Like people, dogs have brain areas that respond to voices
MRI study may help explain how pups understand human communication
By training pooches to lie absolutely still in a brain scanner, scientists have begun revealing the mysterious inner workings of the canine brain. Like their human companions, dogs use certain parts of their brains to detect voices, researchers report in the March 3 Current Biology.
What’s more, dog brains, like people’s, react to emotional cues. A playful yip, pleading whine and aggressive bark elicit varying levels of activity in a certain brain region. Human laughs or cries have similar effects on dogs’ brains, functional magnetic resonance imaging shows. The results might help explain how dogs sense their owners’ emotions.
“Dogs are really good at tuning into their owners’ feelings,” says study coauthor Attila Andics of MTA-ELTE Comparative Ethology Research Group in Budapest. But until this study, he adds, “we just had no idea what goes on in their brain.”

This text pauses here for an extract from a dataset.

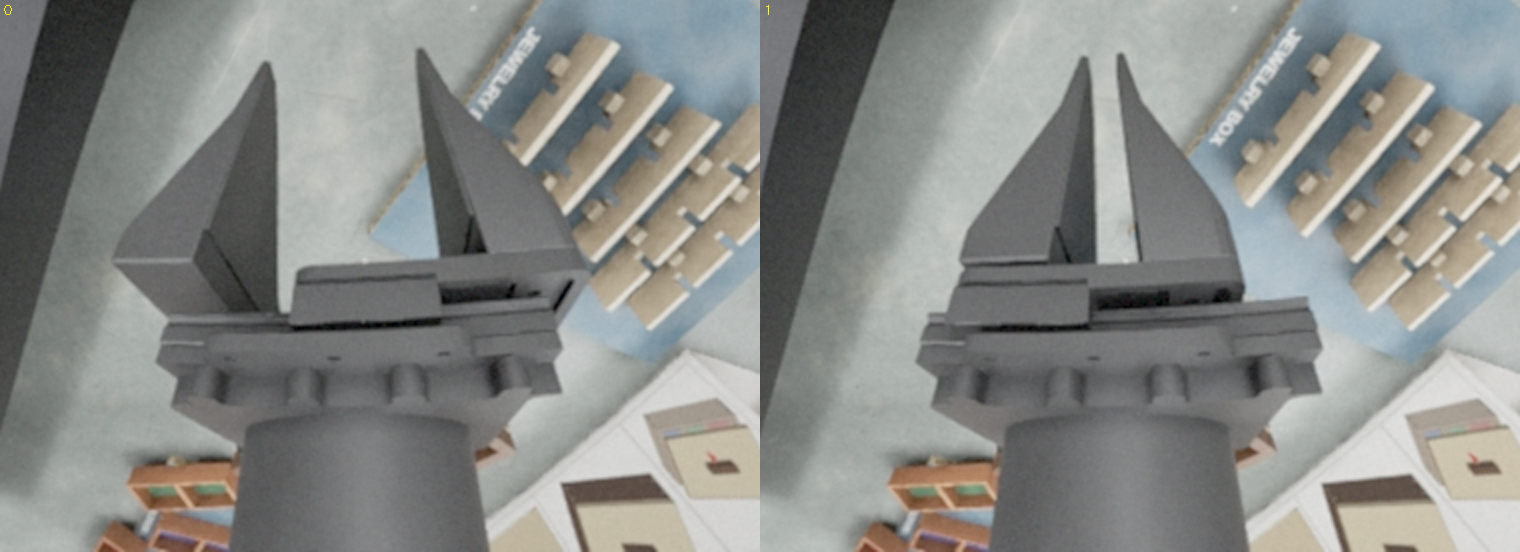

Andics and colleagues trained six border collies and five golden retrievers to lie still inside an fMRI scanner for more than six minutes at a time (the data were useless if a dog moved more than three millimeters). The dogs actually enjoyed their tedious job. “You should just see how these dogs love to go to the scanner,” Andics says. “They just cannot wait to be the next one.”
During the scan, the dogs listened to a recording of people crying, laughing and shouting (no speech was included) and dogs barking angrily, whining and yipping playfully. When dogs heard canine vocalizations, regions in the front part of the primary auditory cortex, a swath of neural tissue in the middle of the brain that helps detect sound, became active. These regions are analogous to brain locales in humans that respond to human voices, the team found by playing the same recording for 22 people undergoing fMRI scans.In both dogs and people, other brain regions near the primary auditory cortex were more active when hearing happier noises, regardless of whether the voice belonged to a dog or a person. Laughing and joyful barks elicited greater responses than crying and growling, for instance.
Neuroscientist and psychologist Pascal Belin of the University of Glasgow in Scotland cautions that those areas may respond to acoustical differences in the sounds, not the emotion itself. Nonetheless, the new results are plausible to anyone with a pooch. “Without even doing science, if you own a dog, you clearly see that a dog is able to recognize your identity and your emotional state,” Belin says.
The human-dog comparison also revealed an interesting difference: The vast majority of sound-responsive areas in the human brain react more strongly to human voices than to sounds from the environment, such as a thunderstorm, a ringing phone or a car horn. In dogs, almost half of the analogous areas respond more strongly to nonvocal environmental sounds. That finding highlights how sensitive the human brain is to voices, Andics says.
It would be fascinating to scan the brains of other animals such as wolves or cats, Andics says, but coaxing those animals to lie still for an fMRI scan is a long shot. He and his colleagues plan on running more experiments to see how the dog brain handles smells, sights and speech.